To further quantify the impact of specific words or phrases on predictions and to inform future efforts in more effective prompt engineering, we conducted an in-depth analysis of the attention weights assigned to tokens by the text encoder in Uni-Poly for the best-performing Tg prediction task. These attention weights can be interpreted as indicators of the importance of tokens in the subsequent embedding and final prediction results. Figure 4 presents the top 20 tokens with the highest average attention weights in the Poly-Caption dataset. We observed that high-importance tokens can be broadly categorized into four groups:
Chemical structure-related tokens
This category constitutes the largest proportion of high-importance tokens, including “aromatic”, “benz”, and “phenol”, which primarily reflect the influence of polymer monomer structures or precursor reactants on Tg. Notably, “aromatic” stands out with a significantly higher importance weight than other tokens. This aligns with chemical intuition, as the aromaticity of a polymer affects chain rigidity and intermolecular interactions, which are strongly correlated with Tg.
Application-related tokens
Certain words, such as “aerospace” and “adhesive”, indicate that the intended use of a polymer may implicitly correlate with its Tg. For instance, polymers used in aerospace applications often require high thermal stability, which translates to a higher Tg. Similarly, adhesives may have Tg implications depending on their required flexibility and operating temperature. The presence of these tokens in high-importance rankings suggests that the model captures such contextual information and integrates it into its predictions.

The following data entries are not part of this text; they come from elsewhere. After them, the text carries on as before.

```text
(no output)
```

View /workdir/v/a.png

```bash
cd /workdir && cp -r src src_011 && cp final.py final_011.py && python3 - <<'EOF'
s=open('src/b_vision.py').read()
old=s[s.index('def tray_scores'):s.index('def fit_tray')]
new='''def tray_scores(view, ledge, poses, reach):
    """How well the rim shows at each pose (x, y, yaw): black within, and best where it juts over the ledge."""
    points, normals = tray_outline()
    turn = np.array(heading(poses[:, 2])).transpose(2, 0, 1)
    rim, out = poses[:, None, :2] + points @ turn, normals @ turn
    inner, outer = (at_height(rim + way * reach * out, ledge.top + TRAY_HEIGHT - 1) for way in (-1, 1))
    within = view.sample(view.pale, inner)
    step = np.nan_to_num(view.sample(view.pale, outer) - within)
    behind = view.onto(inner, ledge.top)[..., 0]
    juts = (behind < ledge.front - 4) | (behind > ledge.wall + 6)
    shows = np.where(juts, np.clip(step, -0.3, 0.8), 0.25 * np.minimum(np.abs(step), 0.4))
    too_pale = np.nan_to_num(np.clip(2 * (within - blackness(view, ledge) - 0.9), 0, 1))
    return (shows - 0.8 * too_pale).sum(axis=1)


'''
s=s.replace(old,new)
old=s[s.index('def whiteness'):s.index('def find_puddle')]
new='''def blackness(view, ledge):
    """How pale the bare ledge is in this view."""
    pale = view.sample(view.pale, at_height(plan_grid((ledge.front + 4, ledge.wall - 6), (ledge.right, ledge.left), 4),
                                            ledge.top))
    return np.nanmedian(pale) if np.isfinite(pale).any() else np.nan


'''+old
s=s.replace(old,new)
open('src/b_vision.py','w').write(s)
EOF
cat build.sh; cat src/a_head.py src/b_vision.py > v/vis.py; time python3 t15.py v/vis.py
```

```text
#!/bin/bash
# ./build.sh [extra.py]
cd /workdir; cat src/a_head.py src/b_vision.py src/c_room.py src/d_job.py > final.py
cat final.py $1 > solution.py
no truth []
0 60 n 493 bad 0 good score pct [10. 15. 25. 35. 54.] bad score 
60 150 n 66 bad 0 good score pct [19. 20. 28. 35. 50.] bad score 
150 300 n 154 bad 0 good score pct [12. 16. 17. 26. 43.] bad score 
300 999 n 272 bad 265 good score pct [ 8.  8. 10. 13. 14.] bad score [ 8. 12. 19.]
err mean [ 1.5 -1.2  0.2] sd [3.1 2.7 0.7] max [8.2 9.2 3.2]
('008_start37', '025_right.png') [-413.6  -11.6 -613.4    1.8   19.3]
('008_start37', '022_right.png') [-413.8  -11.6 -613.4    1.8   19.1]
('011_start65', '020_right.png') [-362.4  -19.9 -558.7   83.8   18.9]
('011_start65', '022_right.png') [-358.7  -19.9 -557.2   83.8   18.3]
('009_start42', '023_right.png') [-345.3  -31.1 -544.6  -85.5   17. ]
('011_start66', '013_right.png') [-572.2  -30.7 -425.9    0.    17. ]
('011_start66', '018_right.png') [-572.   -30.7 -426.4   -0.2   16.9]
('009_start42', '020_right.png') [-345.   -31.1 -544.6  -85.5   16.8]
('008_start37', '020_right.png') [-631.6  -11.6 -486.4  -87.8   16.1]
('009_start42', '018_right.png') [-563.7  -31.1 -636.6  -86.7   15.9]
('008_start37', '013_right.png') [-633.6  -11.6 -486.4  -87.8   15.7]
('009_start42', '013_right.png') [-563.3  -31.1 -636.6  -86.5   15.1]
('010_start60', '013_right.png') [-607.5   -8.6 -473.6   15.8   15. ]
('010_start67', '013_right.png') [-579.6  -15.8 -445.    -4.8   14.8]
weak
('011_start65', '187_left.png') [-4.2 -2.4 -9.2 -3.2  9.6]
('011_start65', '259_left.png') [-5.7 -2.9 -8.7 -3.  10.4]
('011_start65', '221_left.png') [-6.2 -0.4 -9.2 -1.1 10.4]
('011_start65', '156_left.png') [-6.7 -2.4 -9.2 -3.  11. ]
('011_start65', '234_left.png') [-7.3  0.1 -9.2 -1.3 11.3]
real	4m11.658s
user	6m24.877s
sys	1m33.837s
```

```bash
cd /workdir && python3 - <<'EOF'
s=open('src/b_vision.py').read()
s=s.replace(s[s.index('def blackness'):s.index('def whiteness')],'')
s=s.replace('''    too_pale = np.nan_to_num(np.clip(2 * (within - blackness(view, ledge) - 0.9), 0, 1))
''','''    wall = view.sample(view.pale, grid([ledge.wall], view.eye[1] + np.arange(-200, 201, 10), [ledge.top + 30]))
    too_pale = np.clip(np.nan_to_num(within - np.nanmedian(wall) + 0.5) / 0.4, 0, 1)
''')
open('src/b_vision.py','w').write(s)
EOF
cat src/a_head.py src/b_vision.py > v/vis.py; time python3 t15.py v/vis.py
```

Descriptors of polymer properties
Tokens like “versatility”, “organic”, and “intricate” represent broader or more abstract descriptions of a polymer’s characteristics. These words do not directly specify chemical structures or applications but rather encapsulate generalizable features that may be associated with properties.
Adverbs and emphasizing words
Examples include “paramount” and “robust”. While it is difficult to infer their direct connection to the property from the tokens alone, we examined their usage within the Poly-Caption dataset by retrieving sentences containing these keywords. We found that such words are typically used to describe key property properties, such as “…with paramount heat resistance”, indicating a specific property, which is correlated with the predicted property.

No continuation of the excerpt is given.